I prefer metal nest boxes, but this wooden box is sturdy enough to last through several litters. Clean well between uses.

  • Fill the nest box loosely to the top with straw.  Straw will help to insulate the kits, and the doe will chew some of it.

  • Squeeze in some timothy or field hay at the very top of the rabbit nest box.

  • Thrust your fist into the middle of the rabbit nest box, simulating a little burrow.  Push your fist in quite a way, but not all the way to the shavings.  I don’t think the does need the hint, but perhaps it makes their job a little bit easier.

  • Lastly, place the nest box in the doe’s cage.  Because you’ll be needing to check on the baby rabbits frequently (ideally every day), put the nest box where it will be convenient to your reach.  See Rabbit Breeding (Conception to Kindling) for more details.

Nesting Box Materials: Pine Shavings, Hay, Straw

You'll put the rabbit nest box in the cage, and then observe the doe.

Pregnant rex doe with rabbit nest box

She’ll do one of several things:

  • She’ll just stare at you stupidly...  She’s trying to fool you; she doesn’t want you to know she’s about ready to give birth.  Okay, I don’t know if that’s true or not...  Some does just don’t do anything, other than sniff the rabbit nest box and go lay down.

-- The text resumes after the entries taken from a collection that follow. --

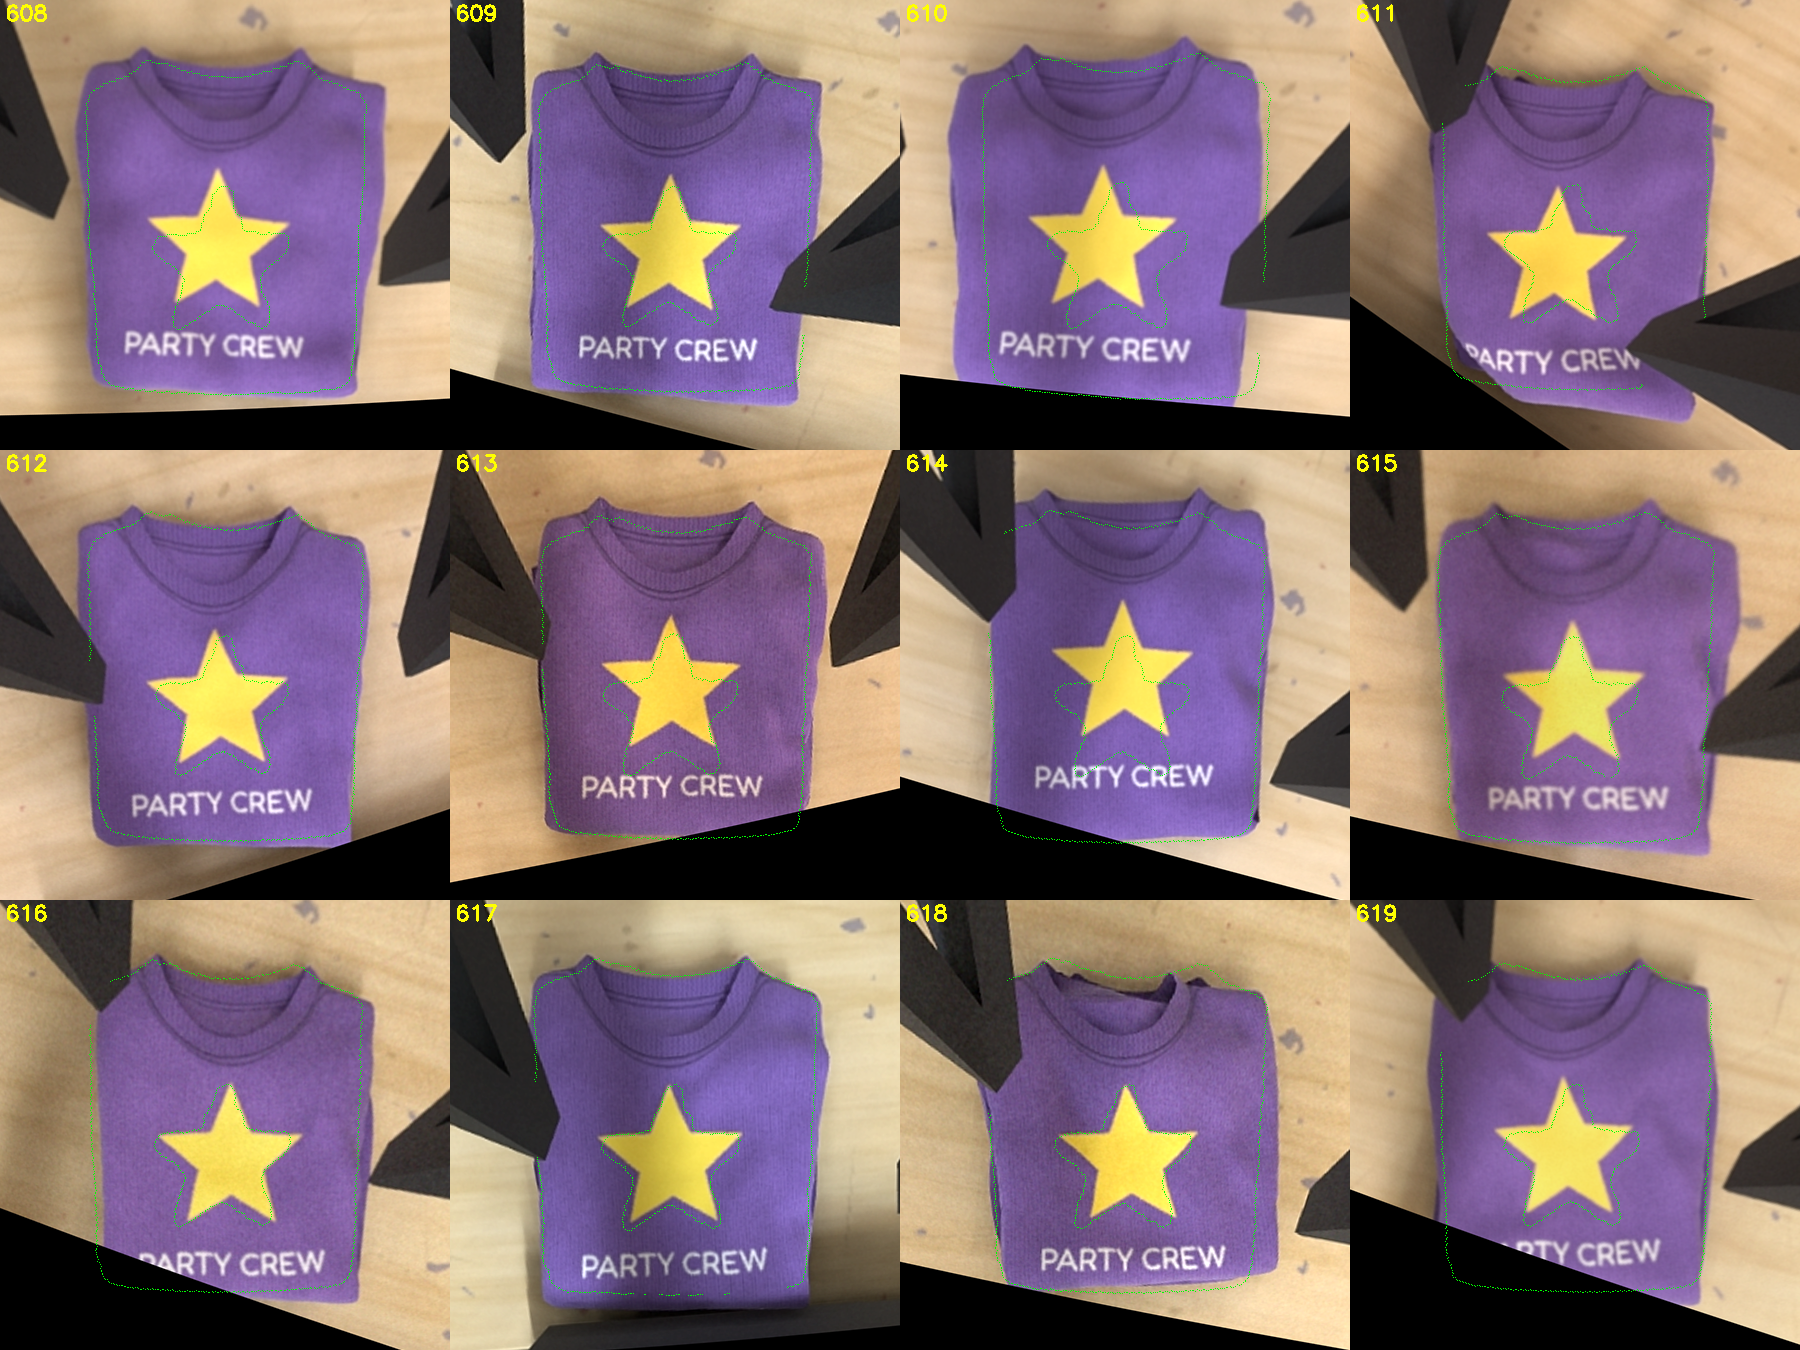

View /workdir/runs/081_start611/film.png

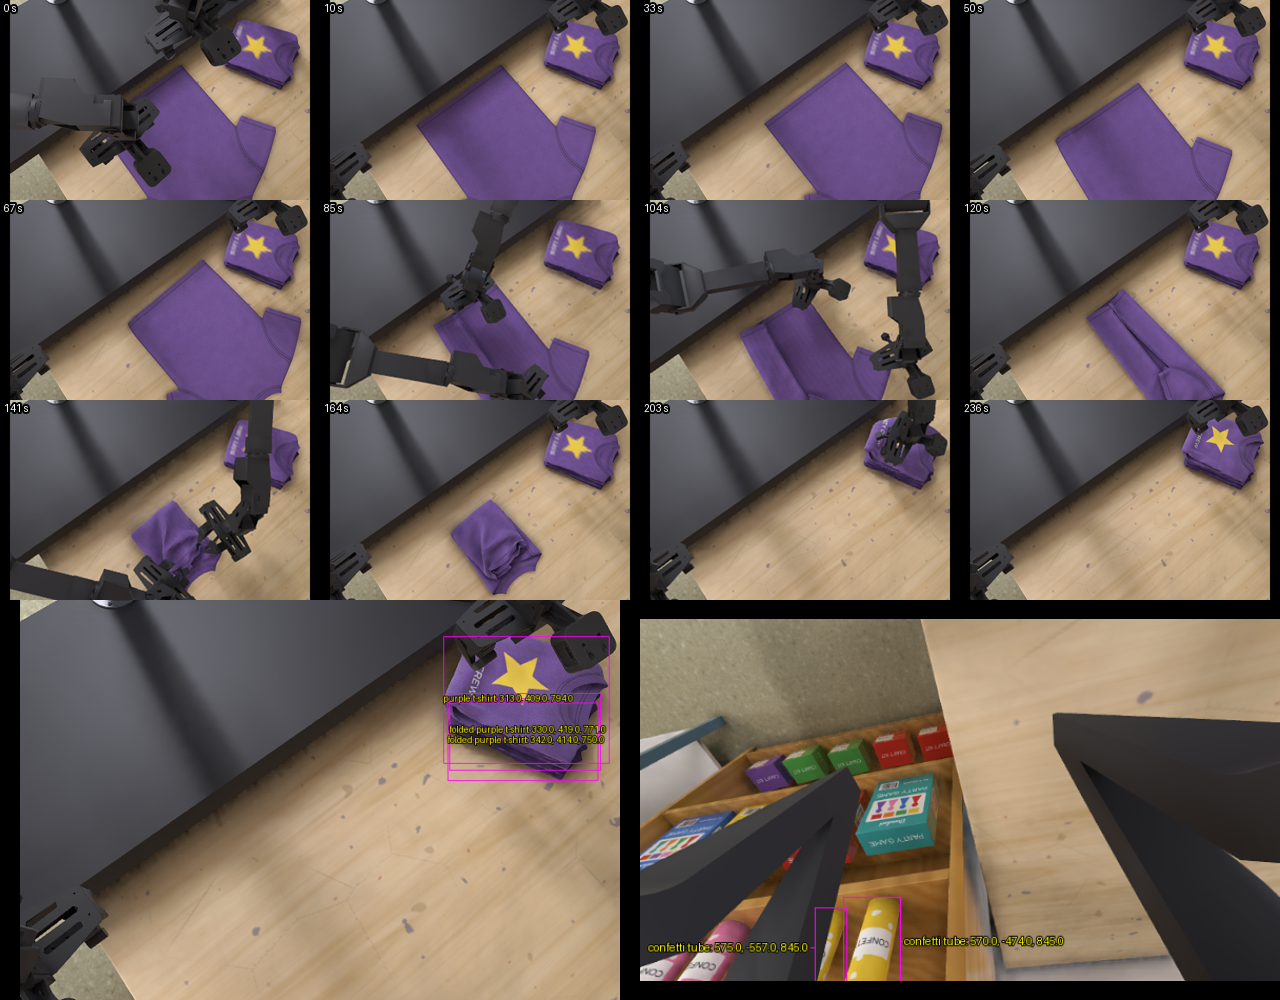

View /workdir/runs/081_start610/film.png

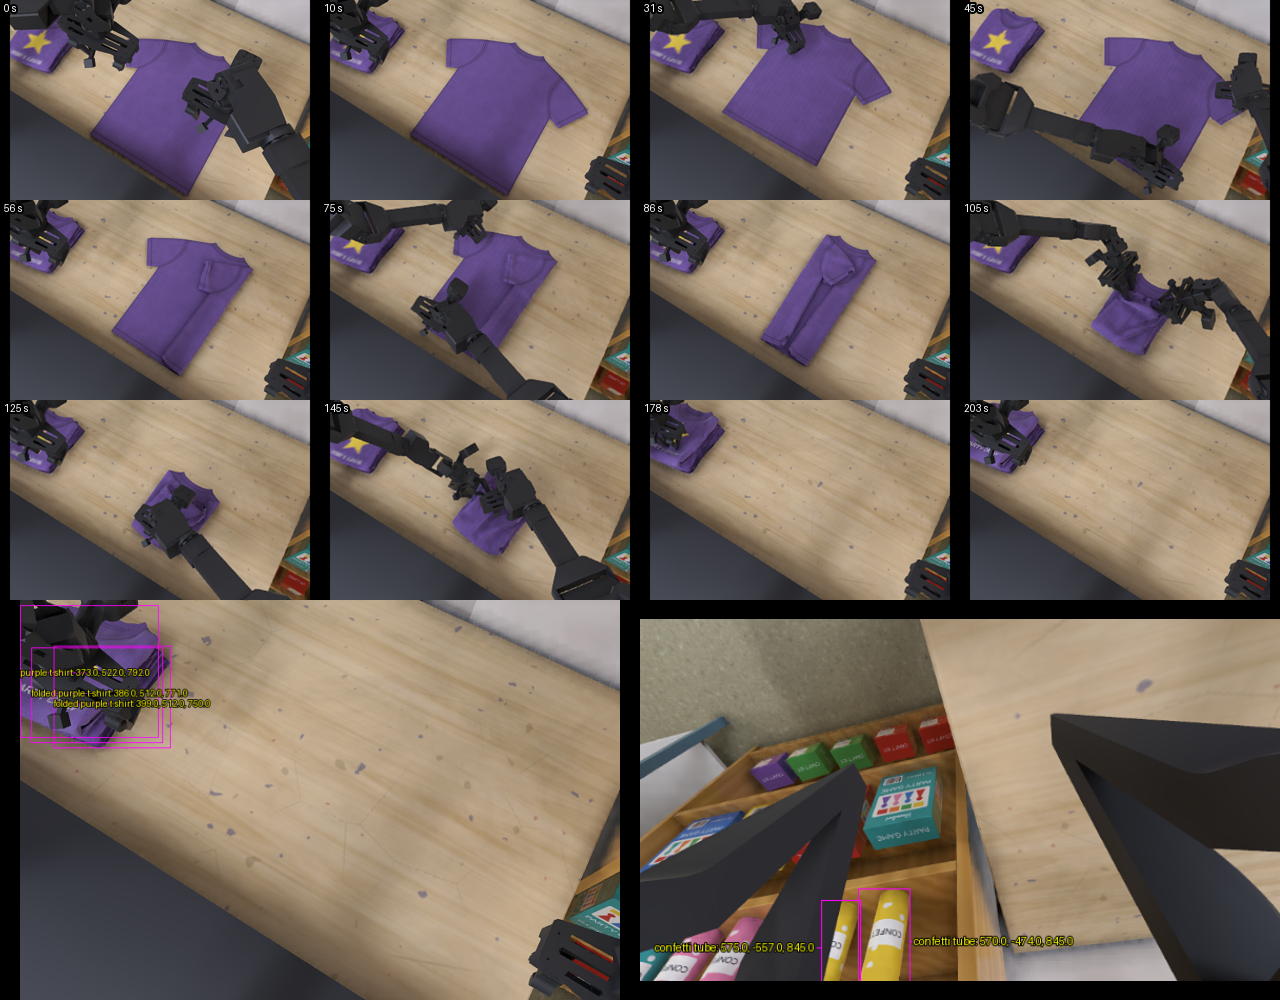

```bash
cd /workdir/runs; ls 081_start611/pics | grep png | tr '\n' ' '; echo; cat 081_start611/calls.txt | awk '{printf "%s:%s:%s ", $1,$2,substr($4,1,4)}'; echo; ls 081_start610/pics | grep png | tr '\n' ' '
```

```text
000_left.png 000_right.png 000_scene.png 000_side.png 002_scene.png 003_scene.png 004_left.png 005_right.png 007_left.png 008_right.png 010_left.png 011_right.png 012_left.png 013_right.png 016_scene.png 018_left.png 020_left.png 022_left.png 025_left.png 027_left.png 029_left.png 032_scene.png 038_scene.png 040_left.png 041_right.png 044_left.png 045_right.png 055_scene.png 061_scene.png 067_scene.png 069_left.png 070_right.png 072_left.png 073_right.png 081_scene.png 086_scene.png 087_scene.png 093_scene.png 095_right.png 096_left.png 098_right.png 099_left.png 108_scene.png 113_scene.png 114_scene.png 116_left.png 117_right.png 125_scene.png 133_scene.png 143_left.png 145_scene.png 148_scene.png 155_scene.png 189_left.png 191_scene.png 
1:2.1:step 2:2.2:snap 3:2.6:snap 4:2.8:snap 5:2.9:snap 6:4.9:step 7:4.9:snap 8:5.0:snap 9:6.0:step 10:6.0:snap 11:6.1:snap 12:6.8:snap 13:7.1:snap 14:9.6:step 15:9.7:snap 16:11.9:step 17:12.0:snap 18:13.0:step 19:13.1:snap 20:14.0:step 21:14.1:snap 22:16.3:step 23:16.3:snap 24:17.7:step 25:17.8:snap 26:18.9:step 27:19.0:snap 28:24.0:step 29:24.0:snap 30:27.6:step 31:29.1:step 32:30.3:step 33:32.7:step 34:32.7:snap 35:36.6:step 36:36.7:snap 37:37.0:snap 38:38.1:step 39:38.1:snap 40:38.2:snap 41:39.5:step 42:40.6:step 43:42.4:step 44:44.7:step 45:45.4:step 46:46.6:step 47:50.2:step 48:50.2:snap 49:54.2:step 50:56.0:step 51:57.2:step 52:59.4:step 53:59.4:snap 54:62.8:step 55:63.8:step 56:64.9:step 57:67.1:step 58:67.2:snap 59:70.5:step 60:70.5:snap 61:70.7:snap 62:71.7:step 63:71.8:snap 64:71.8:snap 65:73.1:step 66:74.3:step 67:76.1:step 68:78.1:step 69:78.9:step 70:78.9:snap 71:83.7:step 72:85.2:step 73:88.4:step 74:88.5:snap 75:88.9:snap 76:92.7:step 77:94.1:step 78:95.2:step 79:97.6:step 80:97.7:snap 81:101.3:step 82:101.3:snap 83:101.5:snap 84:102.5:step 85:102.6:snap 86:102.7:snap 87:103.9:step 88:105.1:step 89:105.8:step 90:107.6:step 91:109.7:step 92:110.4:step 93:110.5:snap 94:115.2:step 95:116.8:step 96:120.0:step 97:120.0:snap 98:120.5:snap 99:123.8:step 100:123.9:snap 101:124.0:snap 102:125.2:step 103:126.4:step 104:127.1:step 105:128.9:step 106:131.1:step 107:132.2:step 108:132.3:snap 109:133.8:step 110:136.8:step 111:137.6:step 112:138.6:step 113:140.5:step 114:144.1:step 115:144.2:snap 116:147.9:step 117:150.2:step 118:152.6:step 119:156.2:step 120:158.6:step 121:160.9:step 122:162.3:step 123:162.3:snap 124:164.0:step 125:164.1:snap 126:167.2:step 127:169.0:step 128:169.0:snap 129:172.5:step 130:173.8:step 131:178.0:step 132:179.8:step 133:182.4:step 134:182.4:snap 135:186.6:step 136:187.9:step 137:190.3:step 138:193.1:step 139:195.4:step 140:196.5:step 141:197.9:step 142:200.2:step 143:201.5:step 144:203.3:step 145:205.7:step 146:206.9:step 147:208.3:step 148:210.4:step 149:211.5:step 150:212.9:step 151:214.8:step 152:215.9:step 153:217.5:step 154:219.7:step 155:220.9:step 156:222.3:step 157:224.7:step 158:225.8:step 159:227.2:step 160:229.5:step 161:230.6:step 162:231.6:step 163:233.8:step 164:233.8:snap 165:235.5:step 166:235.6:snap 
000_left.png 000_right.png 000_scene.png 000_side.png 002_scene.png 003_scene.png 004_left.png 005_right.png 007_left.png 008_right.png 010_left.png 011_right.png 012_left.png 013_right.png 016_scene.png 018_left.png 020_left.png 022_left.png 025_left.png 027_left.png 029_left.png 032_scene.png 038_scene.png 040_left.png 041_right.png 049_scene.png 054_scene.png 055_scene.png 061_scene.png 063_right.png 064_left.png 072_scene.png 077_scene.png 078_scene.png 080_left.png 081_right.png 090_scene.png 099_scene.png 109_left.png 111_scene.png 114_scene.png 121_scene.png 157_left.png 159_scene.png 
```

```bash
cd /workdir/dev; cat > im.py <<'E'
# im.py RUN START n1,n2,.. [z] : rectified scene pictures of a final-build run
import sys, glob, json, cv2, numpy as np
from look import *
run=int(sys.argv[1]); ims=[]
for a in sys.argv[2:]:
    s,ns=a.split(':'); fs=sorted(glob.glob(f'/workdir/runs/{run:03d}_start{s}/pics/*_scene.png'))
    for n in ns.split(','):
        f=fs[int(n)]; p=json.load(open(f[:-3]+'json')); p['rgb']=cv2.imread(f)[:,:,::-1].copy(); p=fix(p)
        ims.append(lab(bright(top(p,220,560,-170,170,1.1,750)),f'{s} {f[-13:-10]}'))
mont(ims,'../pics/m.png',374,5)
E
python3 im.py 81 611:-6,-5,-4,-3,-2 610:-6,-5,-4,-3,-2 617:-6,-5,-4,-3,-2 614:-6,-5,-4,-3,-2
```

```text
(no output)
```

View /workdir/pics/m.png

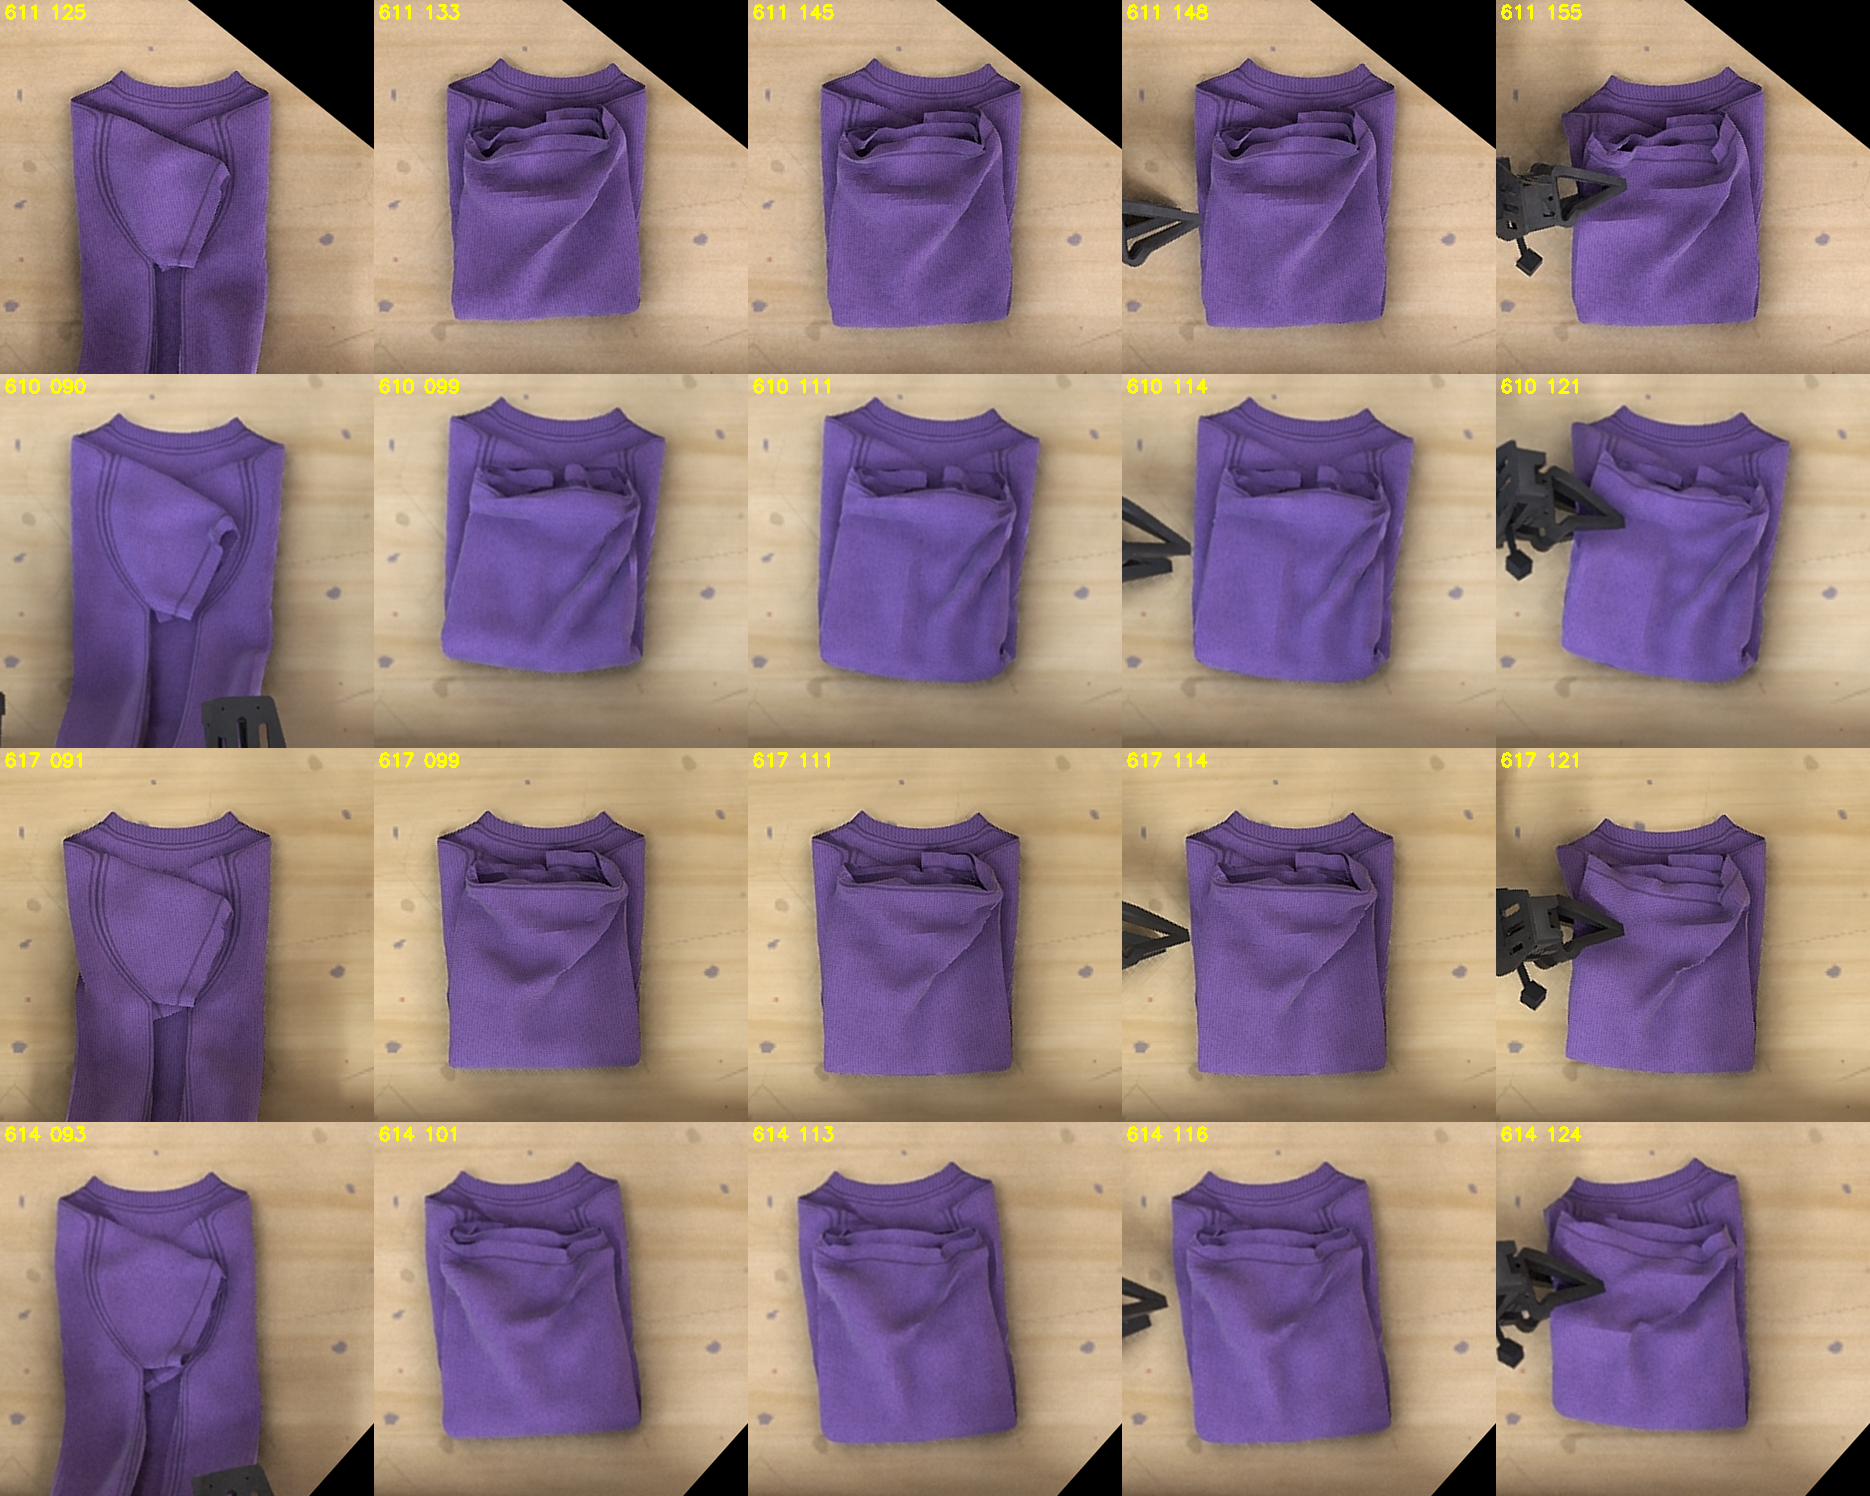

  • Some does are mellow as jello. They’ll simply pull out a piece of straw or hay, and begin munching, content as can be.

  • Some does look at you like, "Sheesh!  What took you so long??"  They’ll immediately plunge into the nest, and begin to dismantle all the lovely layers and thick carpet of shavings.  They’ll stuff their jaws with more straw than they can possibly carry, and pace the cage, looking for the perfect place to build their nest. You’ll think: "Dang, I just gave you the perfect nest...use it, for Pete's sake!"  And she will, after a while. But first, she’ll try to place the straw in this corner or that one.  You’ll give up watching in frustration and head back into the house. 
Pregnant opal rex doe and her rabbit nest box.

In the morning, you’ll find she’s done an absolutely masterful job of nest-making!

Now, both you and your doe can relax...until the big day.